How to put on a Theatre Show
A step by step guide to making theatre
The waiting game can be frustrating as an actor, and the sheer act of waiting for the next audition or project can create a lot of unwanted anxiety and stress. It makes you feel powerless as an artist because you are putting the progress of your career into the hands of others. So simple question: Why wait?
Putting up your own work is the most empowering endeavour an actor can pursue. Not only does it give you agency, it gives you greater insight into how the theatre industry works, and diversifies your skills as an artist. In this industry, action is always better than inaction, and people will take notice of your proactive attitude. The simple act of pulling a show together and putting yourself out there will give you a reputation of someone that gets things done, someone that is passionate about the art form, and stop you from being “just another actor”.
So, where do you start?
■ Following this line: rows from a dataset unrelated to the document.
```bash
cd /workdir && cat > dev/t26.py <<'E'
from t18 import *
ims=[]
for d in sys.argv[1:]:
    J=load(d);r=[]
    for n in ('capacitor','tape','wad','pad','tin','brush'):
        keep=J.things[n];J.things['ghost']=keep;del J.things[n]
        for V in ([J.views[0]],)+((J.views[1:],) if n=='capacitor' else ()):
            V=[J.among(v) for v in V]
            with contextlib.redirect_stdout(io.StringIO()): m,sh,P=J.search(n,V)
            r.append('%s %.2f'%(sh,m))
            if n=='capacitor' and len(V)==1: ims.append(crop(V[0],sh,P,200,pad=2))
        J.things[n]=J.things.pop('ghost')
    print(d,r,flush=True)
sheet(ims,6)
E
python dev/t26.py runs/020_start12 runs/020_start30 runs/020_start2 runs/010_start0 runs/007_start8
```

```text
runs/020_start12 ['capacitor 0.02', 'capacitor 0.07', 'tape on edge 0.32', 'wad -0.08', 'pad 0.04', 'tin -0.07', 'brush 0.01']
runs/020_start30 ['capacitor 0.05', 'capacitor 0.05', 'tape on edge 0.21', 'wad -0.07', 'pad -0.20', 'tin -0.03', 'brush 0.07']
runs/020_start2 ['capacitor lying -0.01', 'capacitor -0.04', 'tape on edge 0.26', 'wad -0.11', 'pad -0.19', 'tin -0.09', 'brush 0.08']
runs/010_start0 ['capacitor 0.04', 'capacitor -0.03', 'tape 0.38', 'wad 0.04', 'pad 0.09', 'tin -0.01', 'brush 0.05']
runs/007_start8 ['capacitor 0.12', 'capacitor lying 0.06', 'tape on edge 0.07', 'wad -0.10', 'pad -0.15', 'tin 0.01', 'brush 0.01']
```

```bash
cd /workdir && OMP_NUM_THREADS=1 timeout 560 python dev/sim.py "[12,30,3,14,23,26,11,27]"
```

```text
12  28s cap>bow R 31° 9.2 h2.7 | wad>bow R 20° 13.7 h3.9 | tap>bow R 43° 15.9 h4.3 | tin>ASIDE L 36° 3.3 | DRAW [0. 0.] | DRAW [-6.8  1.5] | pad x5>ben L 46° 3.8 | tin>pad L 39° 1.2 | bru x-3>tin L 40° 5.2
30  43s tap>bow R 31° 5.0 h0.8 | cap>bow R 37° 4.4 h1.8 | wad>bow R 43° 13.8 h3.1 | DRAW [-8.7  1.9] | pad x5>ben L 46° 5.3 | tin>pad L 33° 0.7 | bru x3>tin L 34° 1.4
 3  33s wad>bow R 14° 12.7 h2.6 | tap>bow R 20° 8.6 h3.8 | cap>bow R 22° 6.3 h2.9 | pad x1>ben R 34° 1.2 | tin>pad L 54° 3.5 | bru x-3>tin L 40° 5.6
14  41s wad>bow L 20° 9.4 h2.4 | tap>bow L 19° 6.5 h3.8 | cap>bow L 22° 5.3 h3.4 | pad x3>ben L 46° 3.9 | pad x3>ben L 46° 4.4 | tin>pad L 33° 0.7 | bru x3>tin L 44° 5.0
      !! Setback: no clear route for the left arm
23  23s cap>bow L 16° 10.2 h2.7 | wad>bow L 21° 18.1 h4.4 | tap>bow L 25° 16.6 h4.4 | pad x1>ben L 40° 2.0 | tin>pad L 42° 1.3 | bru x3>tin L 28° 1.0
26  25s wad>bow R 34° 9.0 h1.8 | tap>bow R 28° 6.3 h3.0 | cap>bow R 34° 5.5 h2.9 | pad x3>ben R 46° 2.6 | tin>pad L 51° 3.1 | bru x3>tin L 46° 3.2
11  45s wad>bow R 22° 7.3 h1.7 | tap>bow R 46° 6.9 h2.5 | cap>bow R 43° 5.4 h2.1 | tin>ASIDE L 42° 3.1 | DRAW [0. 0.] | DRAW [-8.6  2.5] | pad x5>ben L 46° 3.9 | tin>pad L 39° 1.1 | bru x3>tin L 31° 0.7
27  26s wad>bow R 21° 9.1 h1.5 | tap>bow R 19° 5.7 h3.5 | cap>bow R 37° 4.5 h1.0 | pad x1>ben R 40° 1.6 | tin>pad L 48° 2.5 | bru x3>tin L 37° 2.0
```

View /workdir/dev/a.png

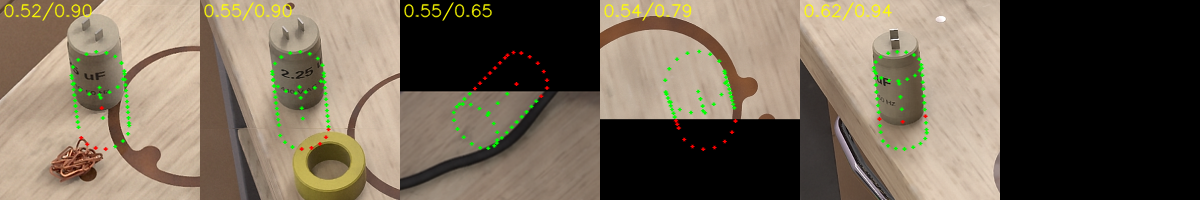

What do you do? Don’t worry, StageMilk has got you covered.
Finding a Show
Okay first step. What to put up?
Choosing the right show is the first hurdle to putting up your own work, and the best advice I can give is this: be realistic. Do you really have enough money to pull off The Crucible? Can you assemble the cast needed for a Shakespeare? Do people actually want to see your interpretation of Waiting for Godot? Are you too young/old/short/tall to play that leading role you always wanted? Has the show been done recently in your city, and if so, are you going to do it differently enough to warrant staging it again? Tough questions, but you need to be honest with yourself.
Working with the resources you have, rather than against them, can save you a lot of time and stress during the process, and helps guarantee the success of the show. Find a show that you know you can cast easily, that you know works within your budget and that is versatile with its staging. Modern shows are perfect for this, as are short plays by established masters, so do some research and read LOTS of scripts. Script resource sites are great for this, or buying collections of your favourite authors can lead you to some fantastic plays. Unknown gems are hidden everywhere, and are often not performed by the bigger companies, so think outside the box, and deliver something unique.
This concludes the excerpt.